Publication year - 2018
Publication title -
british journal of dermatology
Language(s) - English
Resource type - Journals
SCImago Journal Rank - 2.304
H-Index - 179
eISSN - 1365-2133
pISSN - 0007-0963
DOI - 10.1111/bjd.16239
Subject(s) - psoriasis , medicine , nonalcoholic fatty liver disease , adipokine , proinflammatory cytokine , adiponectin , systemic inflammation , insulin resistance , inflammation , population , fatty liver , immunology , comorbidity , disease , gastroenterology , insulin , environmental health
Summary Patients with psoriasis are at an increased risk for nonalcoholic fatty liver disease ( NAFLD ) compared with the general population. However, the pathophysiology underlying this comorbidity and elucidation of effective treatment strategies are unclear.

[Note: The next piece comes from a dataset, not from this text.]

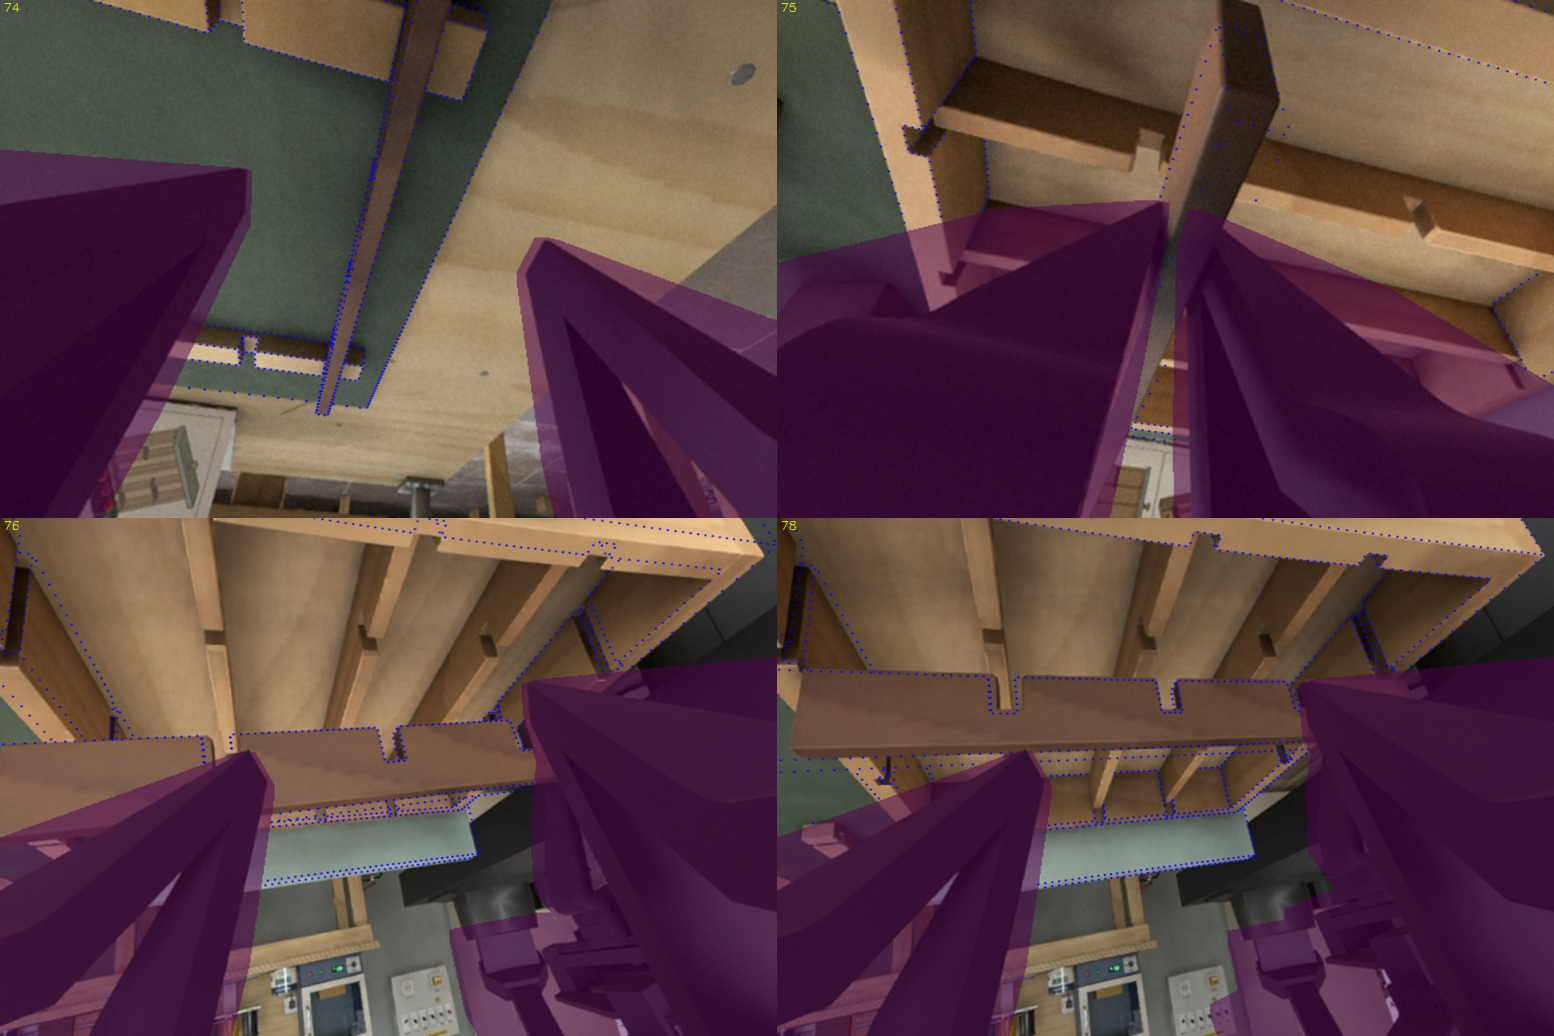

This review provides insights into the possible role of chronic, low‐grade inflammation in the pathogenesis of NAFLD in patients with psoriasis. Both conditions are associated with increased levels of proinflammatory adipokines (such as tumour necrosis factor‐α and interleukin‐6) and hepatokines, and decreased levels of adiponectin, an anti‐inflammatory adipokine. This imbalance in inflammatory mediators could result in insulin resistance and, thereby, facilitate the occurrence and progression of NAFLD in a multistep manner. All patients with psoriasis should, therefore, be considered candidates for NAFLD screening and managed accordingly. Given the common aetiology of inflammation between these conditions, it is hypothesized that biological therapies for psoriasis may attenuate the systemic inflammatory process and progression of NAFLD in patients with psoriasis.